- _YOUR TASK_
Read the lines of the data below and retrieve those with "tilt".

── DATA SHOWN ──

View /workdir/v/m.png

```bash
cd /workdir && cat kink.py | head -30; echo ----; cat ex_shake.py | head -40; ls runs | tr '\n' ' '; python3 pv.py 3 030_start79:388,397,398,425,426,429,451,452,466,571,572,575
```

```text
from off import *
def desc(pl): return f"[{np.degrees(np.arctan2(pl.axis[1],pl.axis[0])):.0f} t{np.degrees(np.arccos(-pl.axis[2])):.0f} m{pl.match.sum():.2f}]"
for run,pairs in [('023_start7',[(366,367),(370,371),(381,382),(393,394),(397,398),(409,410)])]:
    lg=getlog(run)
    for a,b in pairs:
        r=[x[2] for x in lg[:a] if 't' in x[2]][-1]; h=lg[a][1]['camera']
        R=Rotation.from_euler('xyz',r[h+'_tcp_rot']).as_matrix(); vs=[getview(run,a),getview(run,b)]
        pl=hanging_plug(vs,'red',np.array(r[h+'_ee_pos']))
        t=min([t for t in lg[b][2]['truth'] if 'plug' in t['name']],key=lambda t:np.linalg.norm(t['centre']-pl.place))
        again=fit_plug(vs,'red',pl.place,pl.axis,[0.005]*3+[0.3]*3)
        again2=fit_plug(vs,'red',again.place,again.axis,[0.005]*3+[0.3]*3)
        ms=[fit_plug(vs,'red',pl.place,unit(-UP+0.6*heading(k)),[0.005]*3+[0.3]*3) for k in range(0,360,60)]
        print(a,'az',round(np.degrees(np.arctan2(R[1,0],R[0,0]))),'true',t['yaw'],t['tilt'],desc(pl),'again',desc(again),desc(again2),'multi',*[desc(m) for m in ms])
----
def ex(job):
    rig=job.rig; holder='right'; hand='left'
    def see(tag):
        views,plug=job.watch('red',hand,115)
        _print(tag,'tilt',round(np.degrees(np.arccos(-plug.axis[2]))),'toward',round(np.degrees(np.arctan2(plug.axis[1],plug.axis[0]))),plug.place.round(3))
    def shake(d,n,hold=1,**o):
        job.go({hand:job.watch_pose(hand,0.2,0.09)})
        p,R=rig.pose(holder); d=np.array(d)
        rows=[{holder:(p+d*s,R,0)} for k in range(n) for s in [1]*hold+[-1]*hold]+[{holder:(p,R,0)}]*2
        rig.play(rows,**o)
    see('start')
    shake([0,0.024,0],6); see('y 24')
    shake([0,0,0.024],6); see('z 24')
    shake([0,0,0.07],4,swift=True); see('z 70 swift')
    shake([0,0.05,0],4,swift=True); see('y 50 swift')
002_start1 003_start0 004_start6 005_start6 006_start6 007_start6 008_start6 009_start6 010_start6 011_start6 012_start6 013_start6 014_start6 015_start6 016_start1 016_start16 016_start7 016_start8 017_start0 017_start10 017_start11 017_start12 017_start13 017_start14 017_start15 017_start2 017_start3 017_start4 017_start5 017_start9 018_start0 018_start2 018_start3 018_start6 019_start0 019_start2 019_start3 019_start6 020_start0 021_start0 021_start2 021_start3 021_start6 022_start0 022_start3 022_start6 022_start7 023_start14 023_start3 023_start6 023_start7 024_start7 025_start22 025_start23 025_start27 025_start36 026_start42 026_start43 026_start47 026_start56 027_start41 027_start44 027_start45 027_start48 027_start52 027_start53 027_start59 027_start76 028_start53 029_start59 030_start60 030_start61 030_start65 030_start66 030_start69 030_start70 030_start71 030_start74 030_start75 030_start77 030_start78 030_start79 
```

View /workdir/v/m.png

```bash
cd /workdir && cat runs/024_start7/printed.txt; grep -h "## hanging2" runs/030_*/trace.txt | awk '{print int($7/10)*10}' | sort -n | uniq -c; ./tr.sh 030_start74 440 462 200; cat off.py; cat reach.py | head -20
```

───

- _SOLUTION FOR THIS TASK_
        print(a,'az',round(np.degrees(np.arctan2(R[1,0],R[0,0]))),'true',t['yaw'],t['tilt'],desc(pl),'again',desc(again),desc(again2),'multi',*[desc(m) for m in ms])
        _print(tag,'tilt',round(np.degrees(np.arccos(-plug.axis[2]))),'toward',round(np.degrees(np.arctan2(plug.axis[1],plug.axis[0]))),plug.place.round(3))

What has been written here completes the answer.